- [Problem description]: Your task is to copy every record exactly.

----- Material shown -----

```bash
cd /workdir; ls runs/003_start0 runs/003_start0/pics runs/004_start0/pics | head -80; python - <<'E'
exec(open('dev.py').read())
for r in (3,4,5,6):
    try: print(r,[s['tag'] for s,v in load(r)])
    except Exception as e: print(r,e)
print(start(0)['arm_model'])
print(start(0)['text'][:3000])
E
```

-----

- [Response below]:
```bash
cd /workdir; ls runs/003_start0 runs/003_start0/pics runs/004_start0/pics | head -80; python - <<'E'
exec(open('dev.py').read())
for r in (3,4,5,6):
    try: print(r,[s['tag'] for s,v in load(r)])
    except Exception as e: print(r,e)
print(start(0)['arm_model'])
print(start(0)['text'][:3000])
E
```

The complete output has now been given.